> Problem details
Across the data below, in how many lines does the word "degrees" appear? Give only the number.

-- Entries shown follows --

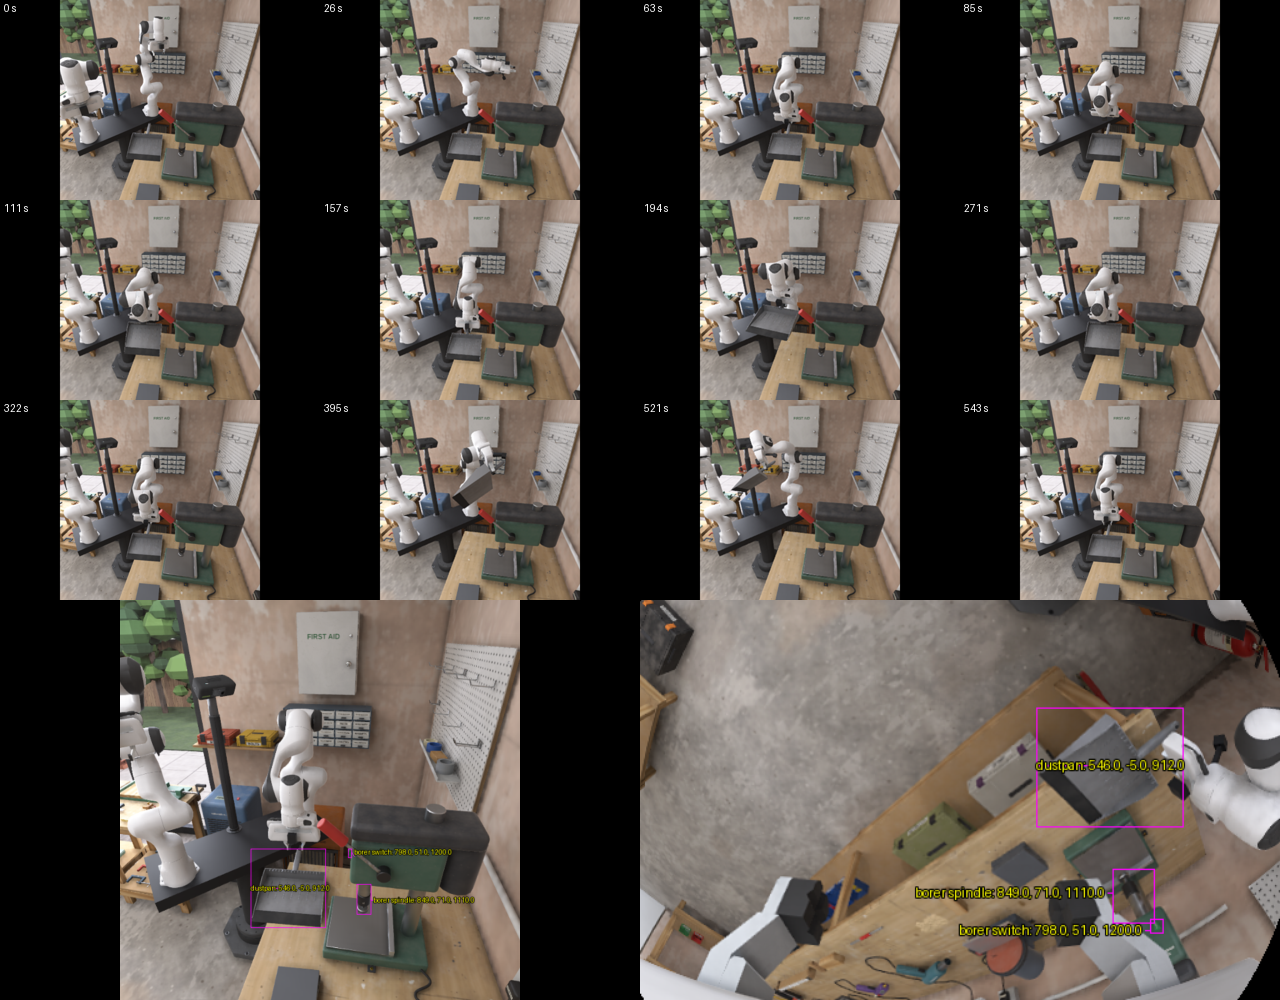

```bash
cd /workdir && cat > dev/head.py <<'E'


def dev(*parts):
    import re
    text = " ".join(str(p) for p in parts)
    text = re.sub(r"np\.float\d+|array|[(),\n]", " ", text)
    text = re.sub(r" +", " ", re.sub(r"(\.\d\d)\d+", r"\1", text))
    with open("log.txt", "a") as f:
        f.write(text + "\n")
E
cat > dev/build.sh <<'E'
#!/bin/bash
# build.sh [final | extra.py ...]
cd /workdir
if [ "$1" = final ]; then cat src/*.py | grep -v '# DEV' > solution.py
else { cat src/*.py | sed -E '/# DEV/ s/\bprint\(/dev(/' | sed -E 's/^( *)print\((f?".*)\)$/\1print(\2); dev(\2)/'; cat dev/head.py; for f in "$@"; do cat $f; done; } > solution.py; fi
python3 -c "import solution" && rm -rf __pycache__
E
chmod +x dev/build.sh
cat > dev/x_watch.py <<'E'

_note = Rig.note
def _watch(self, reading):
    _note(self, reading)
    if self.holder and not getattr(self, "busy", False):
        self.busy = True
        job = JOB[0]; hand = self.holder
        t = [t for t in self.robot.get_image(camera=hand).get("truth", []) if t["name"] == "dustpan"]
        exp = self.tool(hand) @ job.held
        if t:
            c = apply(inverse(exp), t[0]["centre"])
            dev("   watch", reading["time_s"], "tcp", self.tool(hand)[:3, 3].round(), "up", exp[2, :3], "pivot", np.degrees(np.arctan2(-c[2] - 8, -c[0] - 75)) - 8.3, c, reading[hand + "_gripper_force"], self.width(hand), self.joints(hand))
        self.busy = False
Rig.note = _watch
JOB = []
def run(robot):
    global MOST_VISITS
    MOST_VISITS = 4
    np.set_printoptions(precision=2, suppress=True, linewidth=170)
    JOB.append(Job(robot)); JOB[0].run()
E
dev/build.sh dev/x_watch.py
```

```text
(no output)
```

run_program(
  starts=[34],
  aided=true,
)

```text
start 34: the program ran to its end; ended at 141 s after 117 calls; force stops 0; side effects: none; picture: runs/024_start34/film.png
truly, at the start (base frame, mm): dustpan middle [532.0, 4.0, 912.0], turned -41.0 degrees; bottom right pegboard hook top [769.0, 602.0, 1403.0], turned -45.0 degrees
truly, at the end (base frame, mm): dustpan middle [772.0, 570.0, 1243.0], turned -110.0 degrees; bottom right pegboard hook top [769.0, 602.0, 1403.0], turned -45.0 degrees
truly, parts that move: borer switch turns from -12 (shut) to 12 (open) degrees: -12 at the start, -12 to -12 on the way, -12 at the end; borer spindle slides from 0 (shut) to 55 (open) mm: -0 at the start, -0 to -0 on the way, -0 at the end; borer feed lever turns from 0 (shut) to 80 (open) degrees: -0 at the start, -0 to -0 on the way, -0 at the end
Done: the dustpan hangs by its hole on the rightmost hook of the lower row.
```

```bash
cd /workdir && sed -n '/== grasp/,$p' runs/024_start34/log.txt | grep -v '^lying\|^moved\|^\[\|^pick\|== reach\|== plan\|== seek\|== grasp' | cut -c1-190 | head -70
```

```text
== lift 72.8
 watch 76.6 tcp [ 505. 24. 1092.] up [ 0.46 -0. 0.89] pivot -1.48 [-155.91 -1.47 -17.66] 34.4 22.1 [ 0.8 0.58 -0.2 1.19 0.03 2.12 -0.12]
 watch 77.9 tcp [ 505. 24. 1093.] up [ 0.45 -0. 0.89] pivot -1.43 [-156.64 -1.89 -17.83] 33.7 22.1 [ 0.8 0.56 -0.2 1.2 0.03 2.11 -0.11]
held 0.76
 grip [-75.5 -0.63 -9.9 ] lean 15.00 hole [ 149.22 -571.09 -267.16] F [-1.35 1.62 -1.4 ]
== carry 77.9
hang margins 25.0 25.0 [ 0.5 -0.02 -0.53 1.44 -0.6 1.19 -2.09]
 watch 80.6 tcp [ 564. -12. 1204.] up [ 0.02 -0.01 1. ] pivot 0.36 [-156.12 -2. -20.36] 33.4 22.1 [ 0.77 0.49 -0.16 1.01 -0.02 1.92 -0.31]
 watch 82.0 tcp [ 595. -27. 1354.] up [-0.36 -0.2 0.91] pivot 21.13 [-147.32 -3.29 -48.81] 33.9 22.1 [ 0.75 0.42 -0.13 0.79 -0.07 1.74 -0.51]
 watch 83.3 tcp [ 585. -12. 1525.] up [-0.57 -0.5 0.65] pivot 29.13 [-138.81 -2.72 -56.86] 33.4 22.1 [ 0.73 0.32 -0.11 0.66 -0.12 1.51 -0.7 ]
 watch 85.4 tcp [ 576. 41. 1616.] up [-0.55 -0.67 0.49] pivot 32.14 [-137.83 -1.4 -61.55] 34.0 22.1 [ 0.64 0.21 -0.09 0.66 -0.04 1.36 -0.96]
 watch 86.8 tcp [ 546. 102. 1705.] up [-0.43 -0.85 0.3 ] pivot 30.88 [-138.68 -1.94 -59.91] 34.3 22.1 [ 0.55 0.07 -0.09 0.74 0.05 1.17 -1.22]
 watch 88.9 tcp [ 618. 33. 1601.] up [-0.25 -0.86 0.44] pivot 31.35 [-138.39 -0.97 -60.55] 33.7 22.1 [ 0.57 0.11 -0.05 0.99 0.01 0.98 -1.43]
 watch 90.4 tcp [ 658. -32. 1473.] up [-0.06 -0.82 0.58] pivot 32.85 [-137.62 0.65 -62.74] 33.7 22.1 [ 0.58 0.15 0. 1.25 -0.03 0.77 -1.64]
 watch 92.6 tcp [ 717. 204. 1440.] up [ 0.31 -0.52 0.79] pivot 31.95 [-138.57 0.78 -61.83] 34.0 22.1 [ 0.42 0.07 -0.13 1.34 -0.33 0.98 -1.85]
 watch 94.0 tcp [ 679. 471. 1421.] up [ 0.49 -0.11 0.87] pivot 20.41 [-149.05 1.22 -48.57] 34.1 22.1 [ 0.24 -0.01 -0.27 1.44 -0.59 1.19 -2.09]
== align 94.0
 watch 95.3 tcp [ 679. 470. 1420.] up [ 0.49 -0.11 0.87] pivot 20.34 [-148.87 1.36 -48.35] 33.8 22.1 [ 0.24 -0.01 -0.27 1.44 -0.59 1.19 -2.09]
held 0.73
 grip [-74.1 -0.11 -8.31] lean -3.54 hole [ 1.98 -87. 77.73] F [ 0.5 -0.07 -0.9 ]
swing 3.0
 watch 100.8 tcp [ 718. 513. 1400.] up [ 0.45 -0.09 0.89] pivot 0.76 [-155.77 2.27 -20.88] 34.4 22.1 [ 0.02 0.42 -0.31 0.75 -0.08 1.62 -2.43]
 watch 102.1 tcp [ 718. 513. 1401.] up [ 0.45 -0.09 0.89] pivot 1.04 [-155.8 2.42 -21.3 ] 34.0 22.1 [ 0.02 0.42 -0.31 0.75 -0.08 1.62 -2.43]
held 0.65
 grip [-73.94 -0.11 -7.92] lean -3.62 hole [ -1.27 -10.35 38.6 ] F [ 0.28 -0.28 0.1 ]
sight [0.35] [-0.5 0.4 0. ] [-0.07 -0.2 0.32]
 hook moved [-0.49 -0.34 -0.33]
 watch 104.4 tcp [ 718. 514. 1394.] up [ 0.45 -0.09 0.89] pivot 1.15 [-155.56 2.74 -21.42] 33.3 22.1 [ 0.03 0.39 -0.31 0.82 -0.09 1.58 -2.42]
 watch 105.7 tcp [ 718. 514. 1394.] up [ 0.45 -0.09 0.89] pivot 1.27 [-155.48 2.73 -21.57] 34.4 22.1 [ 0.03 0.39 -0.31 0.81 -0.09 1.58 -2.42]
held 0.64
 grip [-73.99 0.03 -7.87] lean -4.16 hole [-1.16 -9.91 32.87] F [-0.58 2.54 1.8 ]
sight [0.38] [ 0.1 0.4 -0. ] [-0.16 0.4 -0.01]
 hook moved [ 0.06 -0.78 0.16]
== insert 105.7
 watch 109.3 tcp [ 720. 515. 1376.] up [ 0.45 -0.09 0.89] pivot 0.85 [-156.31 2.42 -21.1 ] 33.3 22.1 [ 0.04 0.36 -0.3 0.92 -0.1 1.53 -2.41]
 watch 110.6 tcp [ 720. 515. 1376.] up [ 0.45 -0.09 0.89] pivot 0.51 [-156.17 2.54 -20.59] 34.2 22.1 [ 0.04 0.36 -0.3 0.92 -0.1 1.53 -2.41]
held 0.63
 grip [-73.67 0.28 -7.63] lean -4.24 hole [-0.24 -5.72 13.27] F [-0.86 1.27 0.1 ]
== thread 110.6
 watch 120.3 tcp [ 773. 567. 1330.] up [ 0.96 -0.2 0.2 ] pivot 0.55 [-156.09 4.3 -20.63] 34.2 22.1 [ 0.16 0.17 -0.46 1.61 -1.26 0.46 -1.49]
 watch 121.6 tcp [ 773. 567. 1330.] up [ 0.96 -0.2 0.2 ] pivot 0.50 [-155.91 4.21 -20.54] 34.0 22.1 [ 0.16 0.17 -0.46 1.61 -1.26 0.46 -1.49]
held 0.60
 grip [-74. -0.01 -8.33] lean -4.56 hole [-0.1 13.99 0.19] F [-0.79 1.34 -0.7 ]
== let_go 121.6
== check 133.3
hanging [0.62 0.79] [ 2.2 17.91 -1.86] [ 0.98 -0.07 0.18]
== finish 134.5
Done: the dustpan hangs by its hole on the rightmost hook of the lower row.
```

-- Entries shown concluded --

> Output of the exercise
4